Lunar: Dragon Song
Jan. 23rd, 2010 06:06 pmThis is, amazingly, the worst playable game I've seen in a very long time. Possibly since Secret of the Stars on the SNES. There were so many ideas that could have worked, but just didn't. And there wasn't anything that made me turn it off in disgust, just a lot of things that added up to make me think, "Hunh, that was awful."
It's a game in the Lunar series, which definitely has a following given that they keep remaking it. (I played the PS1 and GBA versions of Silver Star Story, both of which were fun but nothing amazing.) The series started on the Sega CD, and Dragon Song really has the feel of something you'd play on the Genesis. The character art is more realistically proportioned and I think the font is the same as the Phantasy Star series.
- The battle system: You only get three characters at any one time, out of five total. Your main character gets no magic and a three-hit attack. Two characters get a one-hit attack of reasonable power and a single hit-all special attack.

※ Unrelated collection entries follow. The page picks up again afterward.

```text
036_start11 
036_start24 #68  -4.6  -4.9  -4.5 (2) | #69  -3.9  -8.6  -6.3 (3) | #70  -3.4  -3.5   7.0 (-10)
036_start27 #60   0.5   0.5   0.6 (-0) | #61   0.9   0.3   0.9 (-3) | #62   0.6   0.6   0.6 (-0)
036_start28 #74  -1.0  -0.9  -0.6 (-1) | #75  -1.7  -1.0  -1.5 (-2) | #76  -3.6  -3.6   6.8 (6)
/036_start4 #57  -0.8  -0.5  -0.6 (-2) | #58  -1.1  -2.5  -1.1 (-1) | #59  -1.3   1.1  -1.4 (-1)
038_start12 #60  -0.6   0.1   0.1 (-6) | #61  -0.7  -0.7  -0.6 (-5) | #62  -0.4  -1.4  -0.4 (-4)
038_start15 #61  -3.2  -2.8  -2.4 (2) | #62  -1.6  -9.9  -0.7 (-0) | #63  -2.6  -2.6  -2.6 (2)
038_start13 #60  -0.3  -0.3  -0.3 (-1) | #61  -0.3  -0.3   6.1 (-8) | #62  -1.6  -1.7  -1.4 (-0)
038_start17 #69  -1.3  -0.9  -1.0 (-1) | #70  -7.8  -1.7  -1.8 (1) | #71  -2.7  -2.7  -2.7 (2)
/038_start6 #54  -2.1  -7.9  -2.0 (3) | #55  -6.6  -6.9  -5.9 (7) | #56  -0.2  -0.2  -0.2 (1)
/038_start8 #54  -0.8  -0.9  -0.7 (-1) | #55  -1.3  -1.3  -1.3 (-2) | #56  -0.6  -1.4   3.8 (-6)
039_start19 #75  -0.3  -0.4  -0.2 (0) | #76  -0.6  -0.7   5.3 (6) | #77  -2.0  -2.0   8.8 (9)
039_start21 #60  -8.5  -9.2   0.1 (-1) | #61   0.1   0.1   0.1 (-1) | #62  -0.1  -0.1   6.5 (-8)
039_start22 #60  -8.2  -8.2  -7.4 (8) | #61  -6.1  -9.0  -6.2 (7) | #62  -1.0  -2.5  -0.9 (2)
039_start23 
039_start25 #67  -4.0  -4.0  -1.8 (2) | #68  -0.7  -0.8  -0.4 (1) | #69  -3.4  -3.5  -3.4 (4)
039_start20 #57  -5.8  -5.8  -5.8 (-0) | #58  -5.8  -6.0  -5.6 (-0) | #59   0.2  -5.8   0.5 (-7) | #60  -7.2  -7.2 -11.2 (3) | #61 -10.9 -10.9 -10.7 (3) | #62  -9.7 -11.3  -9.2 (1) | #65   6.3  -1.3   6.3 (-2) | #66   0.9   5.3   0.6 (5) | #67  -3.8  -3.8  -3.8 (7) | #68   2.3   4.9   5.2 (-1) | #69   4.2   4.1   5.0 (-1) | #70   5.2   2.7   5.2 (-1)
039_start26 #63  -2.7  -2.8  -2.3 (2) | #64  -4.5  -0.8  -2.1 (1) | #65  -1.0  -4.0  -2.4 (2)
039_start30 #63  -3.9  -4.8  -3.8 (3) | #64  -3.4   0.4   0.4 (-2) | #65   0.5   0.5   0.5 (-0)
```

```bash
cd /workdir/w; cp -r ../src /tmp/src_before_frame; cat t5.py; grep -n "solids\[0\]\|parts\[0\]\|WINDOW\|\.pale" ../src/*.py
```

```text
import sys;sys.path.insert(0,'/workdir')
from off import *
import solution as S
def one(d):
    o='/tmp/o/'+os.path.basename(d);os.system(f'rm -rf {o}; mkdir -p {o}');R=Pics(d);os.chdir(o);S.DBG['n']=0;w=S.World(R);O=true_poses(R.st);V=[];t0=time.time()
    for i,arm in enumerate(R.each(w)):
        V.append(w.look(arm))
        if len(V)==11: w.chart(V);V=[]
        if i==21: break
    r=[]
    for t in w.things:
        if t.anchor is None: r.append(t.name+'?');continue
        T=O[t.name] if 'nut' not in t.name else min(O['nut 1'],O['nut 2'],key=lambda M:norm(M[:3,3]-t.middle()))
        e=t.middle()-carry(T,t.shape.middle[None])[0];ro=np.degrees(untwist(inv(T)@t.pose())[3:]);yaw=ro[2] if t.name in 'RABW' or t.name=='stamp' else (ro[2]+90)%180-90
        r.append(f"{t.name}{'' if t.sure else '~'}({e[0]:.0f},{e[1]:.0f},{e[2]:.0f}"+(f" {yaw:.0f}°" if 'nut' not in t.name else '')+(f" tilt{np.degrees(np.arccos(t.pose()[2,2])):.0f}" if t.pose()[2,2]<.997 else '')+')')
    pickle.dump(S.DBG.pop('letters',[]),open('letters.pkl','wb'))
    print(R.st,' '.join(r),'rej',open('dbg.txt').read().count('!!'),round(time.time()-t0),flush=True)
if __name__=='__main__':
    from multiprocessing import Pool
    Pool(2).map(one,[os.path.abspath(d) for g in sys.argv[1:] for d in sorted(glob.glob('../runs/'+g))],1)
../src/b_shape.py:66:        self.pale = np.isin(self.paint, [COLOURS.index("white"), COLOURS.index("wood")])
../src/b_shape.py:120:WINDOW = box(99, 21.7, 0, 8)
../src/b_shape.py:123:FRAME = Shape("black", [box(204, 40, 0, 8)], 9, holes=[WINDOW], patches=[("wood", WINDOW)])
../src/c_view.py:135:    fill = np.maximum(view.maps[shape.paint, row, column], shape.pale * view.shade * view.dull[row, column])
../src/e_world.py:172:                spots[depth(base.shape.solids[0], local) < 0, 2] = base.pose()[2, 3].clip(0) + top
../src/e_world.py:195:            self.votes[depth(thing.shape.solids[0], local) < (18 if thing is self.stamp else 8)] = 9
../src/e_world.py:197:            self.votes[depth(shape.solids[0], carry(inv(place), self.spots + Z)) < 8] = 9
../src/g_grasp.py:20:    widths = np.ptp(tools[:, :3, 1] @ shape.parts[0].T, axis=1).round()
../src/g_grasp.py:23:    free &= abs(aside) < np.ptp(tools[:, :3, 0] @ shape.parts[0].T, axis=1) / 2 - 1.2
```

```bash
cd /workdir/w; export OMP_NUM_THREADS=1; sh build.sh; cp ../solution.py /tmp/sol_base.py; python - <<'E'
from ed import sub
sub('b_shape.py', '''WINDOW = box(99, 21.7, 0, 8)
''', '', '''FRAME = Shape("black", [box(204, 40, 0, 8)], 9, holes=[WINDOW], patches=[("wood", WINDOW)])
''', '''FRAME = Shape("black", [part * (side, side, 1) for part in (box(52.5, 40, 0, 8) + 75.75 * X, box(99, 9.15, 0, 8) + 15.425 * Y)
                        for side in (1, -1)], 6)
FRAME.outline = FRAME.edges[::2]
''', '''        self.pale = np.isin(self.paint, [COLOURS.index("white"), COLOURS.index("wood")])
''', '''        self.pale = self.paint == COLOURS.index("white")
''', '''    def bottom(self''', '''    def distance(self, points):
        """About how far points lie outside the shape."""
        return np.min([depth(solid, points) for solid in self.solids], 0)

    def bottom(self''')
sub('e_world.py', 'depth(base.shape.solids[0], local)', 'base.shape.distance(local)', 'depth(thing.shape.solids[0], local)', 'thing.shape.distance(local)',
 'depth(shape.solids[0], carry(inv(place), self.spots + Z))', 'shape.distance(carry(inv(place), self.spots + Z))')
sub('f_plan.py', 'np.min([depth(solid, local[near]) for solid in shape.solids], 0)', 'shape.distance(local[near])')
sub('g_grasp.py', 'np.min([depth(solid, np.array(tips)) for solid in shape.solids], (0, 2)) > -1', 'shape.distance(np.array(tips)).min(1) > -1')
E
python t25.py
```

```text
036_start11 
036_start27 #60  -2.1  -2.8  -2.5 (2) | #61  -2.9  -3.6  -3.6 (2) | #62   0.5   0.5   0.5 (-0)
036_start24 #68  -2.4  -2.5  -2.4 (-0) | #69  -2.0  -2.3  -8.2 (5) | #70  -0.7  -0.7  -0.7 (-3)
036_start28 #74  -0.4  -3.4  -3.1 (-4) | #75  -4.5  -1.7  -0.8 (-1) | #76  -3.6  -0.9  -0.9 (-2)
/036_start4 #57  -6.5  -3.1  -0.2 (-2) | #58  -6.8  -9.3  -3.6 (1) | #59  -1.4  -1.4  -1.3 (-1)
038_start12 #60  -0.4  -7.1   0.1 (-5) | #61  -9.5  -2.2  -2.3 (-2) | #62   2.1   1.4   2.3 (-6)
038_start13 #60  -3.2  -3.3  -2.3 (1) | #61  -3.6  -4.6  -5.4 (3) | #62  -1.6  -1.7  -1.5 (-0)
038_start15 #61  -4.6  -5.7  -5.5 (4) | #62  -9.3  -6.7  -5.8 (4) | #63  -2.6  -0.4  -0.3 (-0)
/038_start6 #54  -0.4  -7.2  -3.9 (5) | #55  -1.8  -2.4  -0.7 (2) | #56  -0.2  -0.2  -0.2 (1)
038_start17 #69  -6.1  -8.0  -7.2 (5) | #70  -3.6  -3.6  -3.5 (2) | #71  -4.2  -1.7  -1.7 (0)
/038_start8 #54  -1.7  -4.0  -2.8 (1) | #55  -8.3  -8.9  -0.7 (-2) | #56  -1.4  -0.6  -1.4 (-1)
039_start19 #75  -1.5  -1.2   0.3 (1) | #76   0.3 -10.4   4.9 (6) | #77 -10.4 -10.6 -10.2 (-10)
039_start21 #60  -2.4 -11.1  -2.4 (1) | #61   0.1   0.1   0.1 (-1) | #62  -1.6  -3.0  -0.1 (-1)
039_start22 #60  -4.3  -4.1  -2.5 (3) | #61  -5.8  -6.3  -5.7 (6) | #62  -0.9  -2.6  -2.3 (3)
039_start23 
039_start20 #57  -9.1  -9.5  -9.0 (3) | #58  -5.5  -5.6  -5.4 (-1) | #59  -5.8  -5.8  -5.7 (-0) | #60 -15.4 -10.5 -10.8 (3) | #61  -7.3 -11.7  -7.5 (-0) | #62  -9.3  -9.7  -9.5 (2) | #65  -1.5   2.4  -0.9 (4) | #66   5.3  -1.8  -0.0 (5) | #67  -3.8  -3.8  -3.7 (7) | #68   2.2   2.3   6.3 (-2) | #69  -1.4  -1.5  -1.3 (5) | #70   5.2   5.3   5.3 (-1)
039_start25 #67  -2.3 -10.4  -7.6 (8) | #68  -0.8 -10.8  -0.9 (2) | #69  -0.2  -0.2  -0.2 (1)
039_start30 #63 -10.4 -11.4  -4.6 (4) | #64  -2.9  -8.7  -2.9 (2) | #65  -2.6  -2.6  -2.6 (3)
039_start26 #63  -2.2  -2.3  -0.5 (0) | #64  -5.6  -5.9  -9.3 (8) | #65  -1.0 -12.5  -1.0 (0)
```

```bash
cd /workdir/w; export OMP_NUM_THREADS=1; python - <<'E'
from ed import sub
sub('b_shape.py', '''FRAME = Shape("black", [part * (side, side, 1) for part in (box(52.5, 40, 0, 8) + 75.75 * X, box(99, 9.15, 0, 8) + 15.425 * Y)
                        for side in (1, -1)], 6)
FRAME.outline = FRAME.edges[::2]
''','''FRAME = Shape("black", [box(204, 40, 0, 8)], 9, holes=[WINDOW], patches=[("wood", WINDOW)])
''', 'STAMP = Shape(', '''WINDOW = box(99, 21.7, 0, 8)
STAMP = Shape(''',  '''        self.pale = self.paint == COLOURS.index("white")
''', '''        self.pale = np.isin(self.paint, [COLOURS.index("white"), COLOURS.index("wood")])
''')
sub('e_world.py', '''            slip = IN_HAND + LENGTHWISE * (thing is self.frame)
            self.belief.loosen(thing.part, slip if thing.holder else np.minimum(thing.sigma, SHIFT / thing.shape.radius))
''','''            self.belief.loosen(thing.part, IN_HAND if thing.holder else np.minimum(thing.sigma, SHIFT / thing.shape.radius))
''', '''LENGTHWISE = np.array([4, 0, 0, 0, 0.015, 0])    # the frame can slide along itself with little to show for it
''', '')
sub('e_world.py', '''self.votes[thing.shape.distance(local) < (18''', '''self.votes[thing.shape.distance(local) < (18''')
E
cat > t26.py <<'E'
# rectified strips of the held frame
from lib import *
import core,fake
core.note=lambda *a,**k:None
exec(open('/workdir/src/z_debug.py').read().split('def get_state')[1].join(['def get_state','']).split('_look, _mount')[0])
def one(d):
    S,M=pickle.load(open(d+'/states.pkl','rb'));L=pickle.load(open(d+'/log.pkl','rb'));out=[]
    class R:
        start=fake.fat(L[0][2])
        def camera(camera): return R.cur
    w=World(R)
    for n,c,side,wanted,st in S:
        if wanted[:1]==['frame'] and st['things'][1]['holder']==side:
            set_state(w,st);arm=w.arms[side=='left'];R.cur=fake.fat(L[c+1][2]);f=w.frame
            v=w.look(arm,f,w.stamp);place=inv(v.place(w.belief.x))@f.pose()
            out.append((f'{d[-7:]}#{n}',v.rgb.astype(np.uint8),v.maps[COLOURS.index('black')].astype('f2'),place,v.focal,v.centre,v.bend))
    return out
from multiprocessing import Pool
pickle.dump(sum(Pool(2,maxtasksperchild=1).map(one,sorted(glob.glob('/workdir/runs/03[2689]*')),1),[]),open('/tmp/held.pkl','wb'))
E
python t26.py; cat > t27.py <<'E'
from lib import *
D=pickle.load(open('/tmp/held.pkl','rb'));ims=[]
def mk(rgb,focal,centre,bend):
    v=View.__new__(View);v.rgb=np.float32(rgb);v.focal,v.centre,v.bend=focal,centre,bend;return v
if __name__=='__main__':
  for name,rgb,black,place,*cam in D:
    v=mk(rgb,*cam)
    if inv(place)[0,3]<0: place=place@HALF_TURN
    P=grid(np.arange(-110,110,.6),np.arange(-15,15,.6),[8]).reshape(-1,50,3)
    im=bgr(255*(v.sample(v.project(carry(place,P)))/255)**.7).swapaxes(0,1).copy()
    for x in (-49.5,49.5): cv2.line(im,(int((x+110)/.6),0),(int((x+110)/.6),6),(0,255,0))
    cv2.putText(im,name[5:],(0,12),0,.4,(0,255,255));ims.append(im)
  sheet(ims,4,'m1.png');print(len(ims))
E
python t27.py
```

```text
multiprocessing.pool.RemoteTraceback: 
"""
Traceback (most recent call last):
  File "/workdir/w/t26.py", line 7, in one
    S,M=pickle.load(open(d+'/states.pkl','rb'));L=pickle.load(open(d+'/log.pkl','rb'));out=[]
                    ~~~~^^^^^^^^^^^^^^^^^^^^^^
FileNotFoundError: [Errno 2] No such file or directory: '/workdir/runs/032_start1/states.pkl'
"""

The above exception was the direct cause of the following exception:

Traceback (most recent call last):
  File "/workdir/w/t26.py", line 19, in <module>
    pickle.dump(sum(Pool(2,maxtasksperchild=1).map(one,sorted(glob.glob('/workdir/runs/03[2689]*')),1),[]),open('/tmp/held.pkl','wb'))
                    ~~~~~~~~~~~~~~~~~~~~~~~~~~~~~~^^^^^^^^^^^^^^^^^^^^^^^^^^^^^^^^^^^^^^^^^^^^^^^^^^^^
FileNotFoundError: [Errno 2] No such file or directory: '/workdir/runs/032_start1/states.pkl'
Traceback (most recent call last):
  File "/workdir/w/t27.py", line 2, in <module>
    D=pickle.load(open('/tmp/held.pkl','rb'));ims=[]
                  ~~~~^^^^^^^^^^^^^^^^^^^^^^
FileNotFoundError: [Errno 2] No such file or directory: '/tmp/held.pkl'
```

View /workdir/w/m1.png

Two characters get a selection of healing and buff spells to go with their highly useless attack. You can't target enemies with your attacks, which means that the characters will stupidly waste strong hits on nearly-dead foes, prolonging easy battles. You can use "cards" you win from enemies to inflict debuffs and status ailments, but they're limited-use. Combined with the few spells and inability to target, most battles consist of putting the AI on Auto and holding down the R trigger to make the battle run at 3x speed.
- The XP system: You can fight in two modes. One gives you XP, and if you beat all of the enemies in an area in this mode, you can unlock special chests for better equipment. However, the equipment is only good until you hit the next town and have to pay to upgrade, and enemyt stats scale with your level, so power-levelling accomplishes very little. The other mode gives you vendor trash and cards. You can sell the vendor trash for a little money, but to actually afford things you need to use it for infinitely-respawning fetch-quests, which often require a hike between towns (see below). Oh, and did I mention that enemies regularly break or steal your equipment, including the unique stuff from blue chests?
- Time-filling cheap tricks: You need to walk through the forests and caves between towns every time you pass through them, despite there being a world map. You can hold B to dash, but that slowly uses up your HP (much less of a problem later in the game because the drain-rate doesn't change, but still). Most of the dungeons are just filler that you need to cross to get to the macguffins.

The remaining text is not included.